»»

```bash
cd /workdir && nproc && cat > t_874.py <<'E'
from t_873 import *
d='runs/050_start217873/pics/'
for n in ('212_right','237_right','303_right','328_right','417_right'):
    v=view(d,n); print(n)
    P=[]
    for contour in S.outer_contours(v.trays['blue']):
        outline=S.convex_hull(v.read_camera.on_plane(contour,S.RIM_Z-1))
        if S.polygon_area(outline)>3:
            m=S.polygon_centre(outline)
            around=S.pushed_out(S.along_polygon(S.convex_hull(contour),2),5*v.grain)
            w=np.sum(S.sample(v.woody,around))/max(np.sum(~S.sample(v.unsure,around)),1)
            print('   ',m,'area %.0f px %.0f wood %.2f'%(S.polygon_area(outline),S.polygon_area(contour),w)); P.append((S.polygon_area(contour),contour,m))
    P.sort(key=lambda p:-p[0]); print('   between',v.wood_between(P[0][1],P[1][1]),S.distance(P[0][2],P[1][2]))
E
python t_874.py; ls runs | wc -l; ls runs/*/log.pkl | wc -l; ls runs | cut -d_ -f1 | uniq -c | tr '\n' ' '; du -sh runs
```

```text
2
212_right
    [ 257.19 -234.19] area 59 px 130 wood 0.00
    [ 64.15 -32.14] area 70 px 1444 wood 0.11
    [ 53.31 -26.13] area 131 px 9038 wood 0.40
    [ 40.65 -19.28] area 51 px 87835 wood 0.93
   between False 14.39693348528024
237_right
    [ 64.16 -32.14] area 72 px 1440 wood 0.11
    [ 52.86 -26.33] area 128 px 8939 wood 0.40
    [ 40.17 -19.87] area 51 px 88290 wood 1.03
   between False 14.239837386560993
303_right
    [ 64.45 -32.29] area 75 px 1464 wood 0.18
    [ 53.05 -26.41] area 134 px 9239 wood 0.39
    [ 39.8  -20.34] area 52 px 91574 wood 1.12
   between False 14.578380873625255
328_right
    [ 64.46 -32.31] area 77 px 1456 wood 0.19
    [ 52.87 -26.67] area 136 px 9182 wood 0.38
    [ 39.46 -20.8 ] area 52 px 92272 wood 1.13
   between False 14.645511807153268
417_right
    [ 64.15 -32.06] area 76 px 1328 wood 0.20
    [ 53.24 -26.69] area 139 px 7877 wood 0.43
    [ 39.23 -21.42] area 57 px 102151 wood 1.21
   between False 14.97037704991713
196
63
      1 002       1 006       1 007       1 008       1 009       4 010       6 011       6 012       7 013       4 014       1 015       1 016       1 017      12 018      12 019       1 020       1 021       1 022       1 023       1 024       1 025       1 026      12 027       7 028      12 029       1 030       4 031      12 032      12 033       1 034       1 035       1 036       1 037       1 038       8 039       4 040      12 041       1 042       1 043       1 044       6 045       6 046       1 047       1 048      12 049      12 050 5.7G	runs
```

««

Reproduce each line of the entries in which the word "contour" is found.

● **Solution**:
    for contour in S.outer_contours(v.trays['blue']):
        outline=S.convex_hull(v.read_camera.on_plane(contour,S.RIM_Z-1))
            around=S.pushed_out(S.along_polygon(S.convex_hull(contour),2),5*v.grain)
            print('   ',m,'area %.0f px %.0f wood %.2f'%(S.polygon_area(outline),S.polygon_area(contour),w)); P.append((S.polygon_area(contour),contour,m))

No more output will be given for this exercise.